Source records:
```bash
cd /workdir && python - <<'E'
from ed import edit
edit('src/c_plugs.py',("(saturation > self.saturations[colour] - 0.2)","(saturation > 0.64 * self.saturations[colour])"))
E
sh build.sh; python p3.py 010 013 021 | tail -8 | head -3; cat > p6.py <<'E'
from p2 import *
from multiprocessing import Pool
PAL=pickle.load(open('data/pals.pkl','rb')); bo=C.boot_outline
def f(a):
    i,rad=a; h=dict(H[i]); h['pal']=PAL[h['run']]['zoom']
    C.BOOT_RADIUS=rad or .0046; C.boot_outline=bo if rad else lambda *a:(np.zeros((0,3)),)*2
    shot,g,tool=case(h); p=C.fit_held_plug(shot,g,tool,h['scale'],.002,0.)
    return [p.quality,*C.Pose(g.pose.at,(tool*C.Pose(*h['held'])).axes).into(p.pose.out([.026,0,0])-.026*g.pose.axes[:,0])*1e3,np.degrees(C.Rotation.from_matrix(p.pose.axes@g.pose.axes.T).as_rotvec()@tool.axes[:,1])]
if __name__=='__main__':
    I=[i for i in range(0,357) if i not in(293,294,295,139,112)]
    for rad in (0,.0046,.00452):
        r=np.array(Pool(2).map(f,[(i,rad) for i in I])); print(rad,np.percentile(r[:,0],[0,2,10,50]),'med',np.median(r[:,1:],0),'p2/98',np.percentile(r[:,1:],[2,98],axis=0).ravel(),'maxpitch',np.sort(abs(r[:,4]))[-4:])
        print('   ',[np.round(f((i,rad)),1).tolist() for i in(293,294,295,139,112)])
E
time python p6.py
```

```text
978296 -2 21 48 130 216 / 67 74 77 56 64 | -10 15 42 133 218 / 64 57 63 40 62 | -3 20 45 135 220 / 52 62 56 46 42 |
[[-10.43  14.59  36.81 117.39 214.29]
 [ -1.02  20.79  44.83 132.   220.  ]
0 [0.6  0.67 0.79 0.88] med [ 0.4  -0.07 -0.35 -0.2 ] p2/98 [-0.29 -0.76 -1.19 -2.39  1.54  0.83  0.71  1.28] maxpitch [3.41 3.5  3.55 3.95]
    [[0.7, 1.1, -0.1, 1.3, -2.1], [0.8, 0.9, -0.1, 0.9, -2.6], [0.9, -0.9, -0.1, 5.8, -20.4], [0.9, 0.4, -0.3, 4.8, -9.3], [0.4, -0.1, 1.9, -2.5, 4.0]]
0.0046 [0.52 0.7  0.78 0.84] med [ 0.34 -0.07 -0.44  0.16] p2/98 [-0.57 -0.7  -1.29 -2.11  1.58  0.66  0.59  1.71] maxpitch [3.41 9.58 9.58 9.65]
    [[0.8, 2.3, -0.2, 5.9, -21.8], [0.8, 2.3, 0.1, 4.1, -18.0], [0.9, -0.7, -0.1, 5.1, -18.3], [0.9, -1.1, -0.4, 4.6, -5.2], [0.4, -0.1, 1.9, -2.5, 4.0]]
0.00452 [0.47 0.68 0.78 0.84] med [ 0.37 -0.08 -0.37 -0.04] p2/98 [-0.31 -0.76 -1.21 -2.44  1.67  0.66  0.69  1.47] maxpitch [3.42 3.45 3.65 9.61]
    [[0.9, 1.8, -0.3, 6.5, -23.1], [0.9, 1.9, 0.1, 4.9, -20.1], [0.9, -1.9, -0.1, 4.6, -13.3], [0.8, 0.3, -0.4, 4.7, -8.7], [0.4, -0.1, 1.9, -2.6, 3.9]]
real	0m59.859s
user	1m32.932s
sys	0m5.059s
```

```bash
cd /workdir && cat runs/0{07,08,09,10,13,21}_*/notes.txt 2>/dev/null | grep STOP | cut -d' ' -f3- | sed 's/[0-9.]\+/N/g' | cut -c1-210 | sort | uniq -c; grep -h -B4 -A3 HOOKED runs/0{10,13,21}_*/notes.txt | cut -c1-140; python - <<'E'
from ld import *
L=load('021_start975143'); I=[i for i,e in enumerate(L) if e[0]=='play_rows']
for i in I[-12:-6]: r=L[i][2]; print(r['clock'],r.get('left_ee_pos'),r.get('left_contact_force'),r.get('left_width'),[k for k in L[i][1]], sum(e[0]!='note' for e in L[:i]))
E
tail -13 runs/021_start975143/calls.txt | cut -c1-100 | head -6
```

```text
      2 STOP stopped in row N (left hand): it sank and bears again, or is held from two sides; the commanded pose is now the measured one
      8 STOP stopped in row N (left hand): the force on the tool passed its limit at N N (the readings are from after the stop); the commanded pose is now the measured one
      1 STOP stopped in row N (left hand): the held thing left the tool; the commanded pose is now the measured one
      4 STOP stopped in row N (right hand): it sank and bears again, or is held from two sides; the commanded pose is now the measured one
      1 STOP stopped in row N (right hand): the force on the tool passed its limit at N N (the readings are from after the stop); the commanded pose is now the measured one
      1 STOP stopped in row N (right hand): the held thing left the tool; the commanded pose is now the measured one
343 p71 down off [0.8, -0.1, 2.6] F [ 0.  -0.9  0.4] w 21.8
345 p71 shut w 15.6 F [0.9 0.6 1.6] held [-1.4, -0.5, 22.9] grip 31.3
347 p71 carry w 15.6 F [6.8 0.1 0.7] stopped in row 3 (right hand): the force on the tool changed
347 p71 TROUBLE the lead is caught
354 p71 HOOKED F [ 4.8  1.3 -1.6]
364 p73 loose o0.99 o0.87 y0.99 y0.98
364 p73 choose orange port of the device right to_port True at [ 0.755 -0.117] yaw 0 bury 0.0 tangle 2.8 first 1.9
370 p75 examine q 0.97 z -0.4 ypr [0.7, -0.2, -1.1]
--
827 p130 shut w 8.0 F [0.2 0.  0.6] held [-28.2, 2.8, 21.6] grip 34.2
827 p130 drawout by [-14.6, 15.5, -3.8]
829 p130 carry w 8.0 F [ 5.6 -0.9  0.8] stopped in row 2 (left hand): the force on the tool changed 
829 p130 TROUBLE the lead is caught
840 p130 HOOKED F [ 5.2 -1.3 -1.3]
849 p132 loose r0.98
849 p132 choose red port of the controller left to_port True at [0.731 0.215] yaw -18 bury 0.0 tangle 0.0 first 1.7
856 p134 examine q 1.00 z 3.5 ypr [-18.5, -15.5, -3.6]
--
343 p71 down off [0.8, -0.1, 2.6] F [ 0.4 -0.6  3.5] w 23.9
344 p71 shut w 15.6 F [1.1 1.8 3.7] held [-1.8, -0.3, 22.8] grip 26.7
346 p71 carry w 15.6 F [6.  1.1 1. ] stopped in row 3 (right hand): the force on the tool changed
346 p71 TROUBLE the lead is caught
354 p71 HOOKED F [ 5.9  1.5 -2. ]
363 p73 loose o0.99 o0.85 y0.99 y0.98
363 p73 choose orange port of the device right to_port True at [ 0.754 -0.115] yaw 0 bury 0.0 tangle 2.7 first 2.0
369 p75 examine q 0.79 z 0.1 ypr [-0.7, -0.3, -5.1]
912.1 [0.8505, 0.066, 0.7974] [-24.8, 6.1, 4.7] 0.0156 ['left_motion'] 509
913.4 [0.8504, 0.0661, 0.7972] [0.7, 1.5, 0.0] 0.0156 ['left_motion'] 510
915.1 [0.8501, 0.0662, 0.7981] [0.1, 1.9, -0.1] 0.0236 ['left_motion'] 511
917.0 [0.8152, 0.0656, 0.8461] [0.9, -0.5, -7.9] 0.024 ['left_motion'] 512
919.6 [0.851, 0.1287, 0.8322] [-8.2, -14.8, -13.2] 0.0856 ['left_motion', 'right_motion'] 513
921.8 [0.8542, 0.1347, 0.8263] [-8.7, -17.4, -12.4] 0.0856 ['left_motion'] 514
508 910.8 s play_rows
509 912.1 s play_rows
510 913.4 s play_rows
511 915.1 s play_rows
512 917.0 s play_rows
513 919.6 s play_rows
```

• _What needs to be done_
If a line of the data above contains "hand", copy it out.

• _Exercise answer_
      2 STOP stopped in row N (left hand): it sank and bears again, or is held from two sides; the commanded pose is now the measured one
      8 STOP stopped in row N (left hand): the force on the tool passed its limit at N N (the readings are from after the stop); the commanded pose is now the measured one
      1 STOP stopped in row N (left hand): the held thing left the tool; the commanded pose is now the measured one
      4 STOP stopped in row N (right hand): it sank and bears again, or is held from two sides; the commanded pose is now the measured one
      1 STOP stopped in row N (right hand): the force on the tool passed its limit at N N (the readings are from after the stop); the commanded pose is now the measured one
      1 STOP stopped in row N (right hand): the held thing left the tool; the commanded pose is now the measured one
347 p71 carry w 15.6 F [6.8 0.1 0.7] stopped in row 3 (right hand): the force on the tool changed
829 p130 carry w 8.0 F [ 5.6 -0.9  0.8] stopped in row 2 (left hand): the force on the tool changed 
346 p71 carry w 15.6 F [6.  1.1 1. ] stopped in row 3 (right hand): the force on the tool changed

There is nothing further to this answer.